In Layes v. Stevens, 2017 BCSC 2011, a plaintiff who rejected a formal offer to settle before trial was ordered to pay for 2/3 of the costs from the time of the offer. On the Friday eve before trial, the defendant offered $490,125.45 to settle the claim. The plaintiff went on to be successful at trial, but was awarded damages of $101,475.74 less than had been offered. The defendants sought their costs since the offer to settle.
In determining an appropriate award of costs, Madam Justice Hyslop reiterated the purpose of costs rules from the seminal case of Hartshorne v.

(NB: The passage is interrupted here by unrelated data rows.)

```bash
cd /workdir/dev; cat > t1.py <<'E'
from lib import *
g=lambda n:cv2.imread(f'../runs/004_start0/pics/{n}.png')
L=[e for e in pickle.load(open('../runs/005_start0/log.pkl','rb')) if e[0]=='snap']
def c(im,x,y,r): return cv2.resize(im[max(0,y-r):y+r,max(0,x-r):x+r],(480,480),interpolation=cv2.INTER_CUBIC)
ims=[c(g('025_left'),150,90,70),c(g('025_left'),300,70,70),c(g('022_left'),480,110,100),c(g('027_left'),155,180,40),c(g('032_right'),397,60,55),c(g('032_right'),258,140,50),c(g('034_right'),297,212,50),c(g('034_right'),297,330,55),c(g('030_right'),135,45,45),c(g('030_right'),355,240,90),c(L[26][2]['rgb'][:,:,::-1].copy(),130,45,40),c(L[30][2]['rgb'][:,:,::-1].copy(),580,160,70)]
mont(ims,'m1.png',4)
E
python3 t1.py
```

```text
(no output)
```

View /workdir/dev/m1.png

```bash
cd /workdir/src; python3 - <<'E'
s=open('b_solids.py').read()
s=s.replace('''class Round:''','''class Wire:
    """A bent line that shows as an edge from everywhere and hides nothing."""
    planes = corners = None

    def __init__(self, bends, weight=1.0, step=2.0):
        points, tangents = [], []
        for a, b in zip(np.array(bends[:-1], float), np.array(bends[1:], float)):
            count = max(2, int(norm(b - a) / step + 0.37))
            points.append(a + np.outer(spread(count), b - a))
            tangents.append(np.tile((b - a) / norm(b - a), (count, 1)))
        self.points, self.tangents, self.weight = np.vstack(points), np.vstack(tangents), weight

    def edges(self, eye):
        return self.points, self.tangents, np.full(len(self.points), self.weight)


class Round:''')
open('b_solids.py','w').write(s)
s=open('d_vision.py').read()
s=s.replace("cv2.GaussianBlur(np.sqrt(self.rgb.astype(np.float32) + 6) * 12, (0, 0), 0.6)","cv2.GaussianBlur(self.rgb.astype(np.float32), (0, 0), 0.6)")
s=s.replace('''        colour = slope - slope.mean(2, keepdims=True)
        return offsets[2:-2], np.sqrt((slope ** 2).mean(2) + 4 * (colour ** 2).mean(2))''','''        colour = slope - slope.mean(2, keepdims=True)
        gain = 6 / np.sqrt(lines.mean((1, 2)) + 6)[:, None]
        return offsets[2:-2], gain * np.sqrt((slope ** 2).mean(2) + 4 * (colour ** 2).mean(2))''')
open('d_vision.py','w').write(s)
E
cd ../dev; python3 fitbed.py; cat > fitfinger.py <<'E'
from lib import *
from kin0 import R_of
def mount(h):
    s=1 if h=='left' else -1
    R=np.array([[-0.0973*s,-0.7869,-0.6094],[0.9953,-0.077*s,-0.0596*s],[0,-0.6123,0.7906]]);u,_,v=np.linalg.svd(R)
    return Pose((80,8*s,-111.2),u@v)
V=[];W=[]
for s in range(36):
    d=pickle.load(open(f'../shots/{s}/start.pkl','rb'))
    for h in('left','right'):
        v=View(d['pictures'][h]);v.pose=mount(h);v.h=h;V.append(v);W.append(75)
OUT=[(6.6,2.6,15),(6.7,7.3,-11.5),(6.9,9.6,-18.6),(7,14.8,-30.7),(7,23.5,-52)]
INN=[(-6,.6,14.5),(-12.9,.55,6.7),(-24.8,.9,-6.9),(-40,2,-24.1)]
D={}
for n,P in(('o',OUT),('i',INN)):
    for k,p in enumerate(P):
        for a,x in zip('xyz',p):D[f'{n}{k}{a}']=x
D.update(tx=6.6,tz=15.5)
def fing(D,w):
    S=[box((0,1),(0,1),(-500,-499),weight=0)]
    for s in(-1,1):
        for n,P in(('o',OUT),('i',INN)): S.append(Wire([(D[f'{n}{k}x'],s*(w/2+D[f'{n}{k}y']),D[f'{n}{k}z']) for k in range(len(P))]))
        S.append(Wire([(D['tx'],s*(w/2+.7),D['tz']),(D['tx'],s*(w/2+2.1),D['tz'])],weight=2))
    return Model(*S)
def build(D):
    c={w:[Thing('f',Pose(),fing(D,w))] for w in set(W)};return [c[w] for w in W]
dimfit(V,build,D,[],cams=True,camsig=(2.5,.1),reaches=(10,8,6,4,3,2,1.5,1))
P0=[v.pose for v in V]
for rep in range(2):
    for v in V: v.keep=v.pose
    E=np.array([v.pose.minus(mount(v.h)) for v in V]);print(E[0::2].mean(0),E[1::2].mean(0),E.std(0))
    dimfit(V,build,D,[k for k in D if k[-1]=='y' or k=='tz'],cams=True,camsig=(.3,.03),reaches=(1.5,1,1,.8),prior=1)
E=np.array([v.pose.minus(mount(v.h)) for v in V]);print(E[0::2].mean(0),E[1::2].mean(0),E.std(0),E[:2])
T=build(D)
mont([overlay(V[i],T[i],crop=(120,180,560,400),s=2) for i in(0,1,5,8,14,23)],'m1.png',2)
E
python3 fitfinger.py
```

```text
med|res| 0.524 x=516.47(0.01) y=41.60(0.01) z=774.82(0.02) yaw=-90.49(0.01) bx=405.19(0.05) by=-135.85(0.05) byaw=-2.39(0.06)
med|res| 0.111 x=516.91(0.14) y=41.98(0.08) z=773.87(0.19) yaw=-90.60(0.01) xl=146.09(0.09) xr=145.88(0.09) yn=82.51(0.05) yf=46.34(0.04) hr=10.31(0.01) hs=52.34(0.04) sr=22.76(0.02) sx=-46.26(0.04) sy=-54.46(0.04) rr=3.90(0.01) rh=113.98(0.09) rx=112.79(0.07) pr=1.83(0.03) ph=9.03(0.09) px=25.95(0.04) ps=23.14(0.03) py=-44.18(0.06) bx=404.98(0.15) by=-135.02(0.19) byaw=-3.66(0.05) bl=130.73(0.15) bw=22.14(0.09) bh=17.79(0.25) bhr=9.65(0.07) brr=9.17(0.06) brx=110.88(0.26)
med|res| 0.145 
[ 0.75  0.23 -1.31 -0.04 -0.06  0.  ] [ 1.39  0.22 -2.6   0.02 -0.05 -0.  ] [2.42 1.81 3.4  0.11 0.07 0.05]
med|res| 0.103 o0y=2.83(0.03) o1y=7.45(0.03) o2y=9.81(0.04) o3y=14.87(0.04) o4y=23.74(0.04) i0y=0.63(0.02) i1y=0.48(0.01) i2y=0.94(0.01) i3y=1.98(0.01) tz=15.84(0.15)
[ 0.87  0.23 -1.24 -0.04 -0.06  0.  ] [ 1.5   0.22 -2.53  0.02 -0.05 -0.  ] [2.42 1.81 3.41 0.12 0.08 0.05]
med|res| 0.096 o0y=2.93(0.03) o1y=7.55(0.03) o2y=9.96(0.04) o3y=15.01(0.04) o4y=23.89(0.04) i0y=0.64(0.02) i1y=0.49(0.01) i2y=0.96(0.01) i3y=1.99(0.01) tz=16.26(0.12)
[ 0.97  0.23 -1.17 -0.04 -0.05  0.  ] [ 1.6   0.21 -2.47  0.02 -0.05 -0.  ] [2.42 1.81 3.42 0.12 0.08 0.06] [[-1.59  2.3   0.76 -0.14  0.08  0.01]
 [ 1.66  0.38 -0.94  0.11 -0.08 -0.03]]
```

Hartshorne, 2011 BCAA; to encourage the early settlement of disputes by rewarding the party who makes a reasonable settlement offer and penalizing the party who declines to accept such an offer.
In determining what constitutes a “reasonable settlement offer”, the court does not look at what was awarded at trial, it looks at whether it would have been reasonable for the plaintiff to have accepted the former offer to settle.
In this case, Madam Justice Hyslop found that because the plaintiff should have known about weaknesses in her expert’s medical evidence and should have taken the offer.
In determining how costs were to be awarded, Madam Justice Hyslop held:
“In considering the several options proposed by both the plaintiff and defendant, I conclude the plaintiff should accept responsibility for the consequences of pursuing this litigation in face of the weakness of her medical experts’ opinions, as well as her own representations as to the loss of employment, particularly at TRU. I take into consideration the plaintiff’s financial situation, particularly as it relates to her employment at the time of trial. At the same time, the plaintiff has a reasonable award left.”
The plaintiff had cost of the action up until the time offer to settle was made, and the defendant was awarded his costs and disbursements from that point onwards.